This is in the form of a loan. It is borrowing from the crowd with the intention of paying back with interests. Put differently, peer-to-peer lending, also known as debt crowdfunding, is borrowing money from many investors, whose money will be repaid with interests. This is more like borrowing from the traditional banks except that a large number of investors are involved here, and the capital sourcing is usually done online.

The benefit of this type of crowdfunding is that SMEs and start-ups have access to loans without providing collaterals. This is also beneficial to entrepreneurs that could not meet requirements requested by traditional banks for accessing loans. Hence, entrepreneurs could set-up their businesses through loans even when they don’t have the wherewithal to obtain loans. However, it is possible the investors may demand for higher interest than what the bank would have asked for. Another disadvantage here is, like other crowding funding types, investors may demand to know everything about the intended business. This could cause the entrepreneur to divulge all secrets regarding his business and, thereby, risking having his ideas stolen by competitors and idea thieves.

  • Equity Crowdfunding

This type of crowdfunding is similar to selling and buying stocks of companies. Here, investors raise money for the entrepreneur in return for shares. In this case, the ROI is shares or stakes in the company even though the business is not registered with the stock exchange. So, after contributing for the business, the investors become part owners of the company.

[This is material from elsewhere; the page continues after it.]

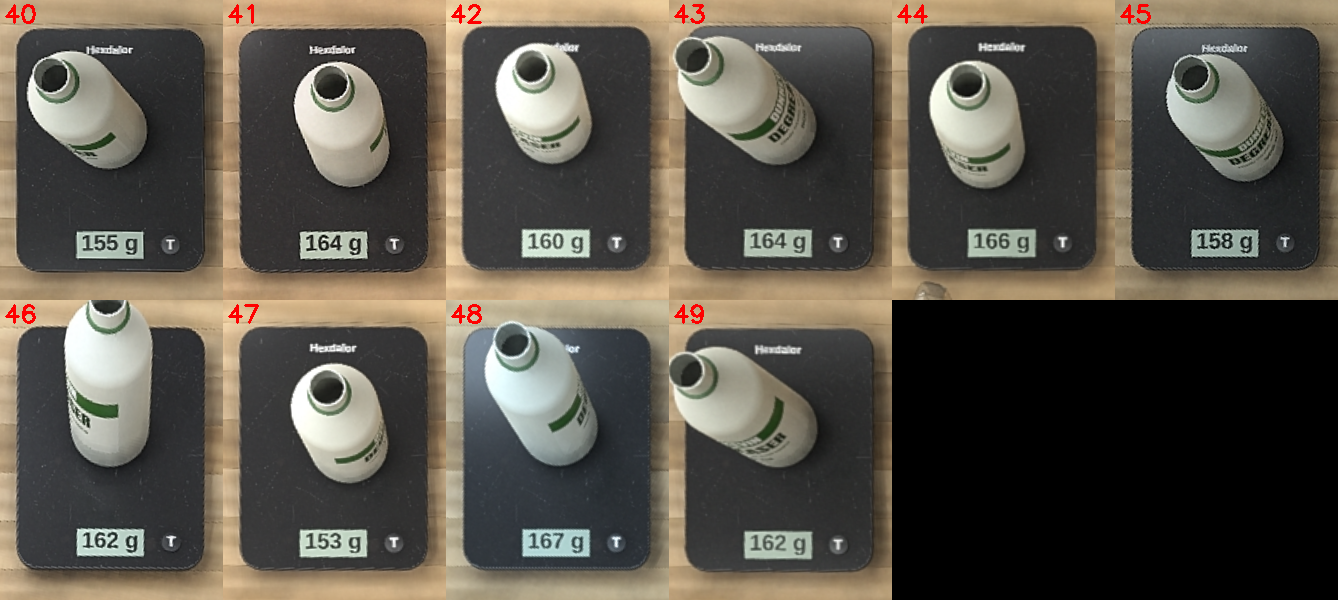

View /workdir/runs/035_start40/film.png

The benefit of this type is that shareholders act as the promoters of the business. Just imagine if you have two hundred investors in your business and the two hundred own shares in it; this means you have two hundred advertising outlets. This is because the investors will want the business to grow because they are, partially, its owners too. Further, the entrepreneur has control over how much the investors contribute since he decides how many shares to sell and how much each will cost. However, the entrepreneur will encounter challenges with finding investors in this case because it’s a long term investment, which ROI might not come immediately.

  • Reward-Based Crowdfunding

This is also referred to as seed crowdfunding. This involves borrowing from the public with the intention of paying back in kind. Here, investors are paid for their investment in the business with nonfinancial rewards. The reward could be provision of services at a reduced rate, being the first to access products after they are finished, free services, donating to the community, acknowledging investors, sending appreciation letters, and so on.

Entrepreneurs that opt for this type have a lot to benefit from it. First of all, the no-interest feature makes it cheaper for entrepreneurs to raise capital. Furthermore the business owner has total control over his business. However, because the ROI does not involve financial gain, investors may not be forthcoming. This means this approach might not work for entrepreneurs seeking a huge amount of money.

  • Donation-Based Crowdfunding

This is usually done for charitable purposes. It is where the public contributes funds for a project without expecting any ROI, be it in cash or kind. In donation-based crowdfunding, there is no fixed amount of money each investor should contribute. Usually, they donate small amounts of money to raise the huge sum needed. Nevertheless, beneficiaries usually encourage large donations by providing rewards for them. However, the money invested is never returned.

This type is best for humanitarian purposes. It is best for NGOs and other charity organisations for funding their projects. However, because of lack of ROI, investors do not usually contribute large sums. This makes it unsuitable for capital-intensive projects.

  • Profit-Sharing Crowdfunding

This is also known as revenue-sharing crowdfunding. As the name suggests, entrepreneurs that use this model pay back their investors by sharing profits made by the business. For this to happen, investors have to contribute a fixed amount of money. The benefit of this model is that the entrepreneur is only obligated to pay ROI from profits the business generated. This method might be most suitable for high risk businesses that may or may not generate profits. The returns are higher when profits are high and lower when profits are low. Hence, entrepreneurs are not pressured to pay back their investors: so long as profit is made, investors will be repaid. Hence, the financial performance of the company determines how investors are repaid. This is one model that favours both investors and investees immensely. However, it will be imperative to convince investors that the business will be profitable so they can part with their money.

  • Hybrid Model

As the name suggests, this model combines two or more types of crowdfunding depending on the entrepreneur’s needs and choices.

Note that choosing the type of crowdfunding that is suitable for you requires you consider the purpose and the intended investors. By purpose, you have to consider the type of project you want sponsored and its purpose. By intended investors, you need to consider if you want business moguls in your team or just anyone that has interest in the purpose. This means you need to research further on the type of investors that each crowdfunding type attracts. That way, you won’t make avoidable mistakes.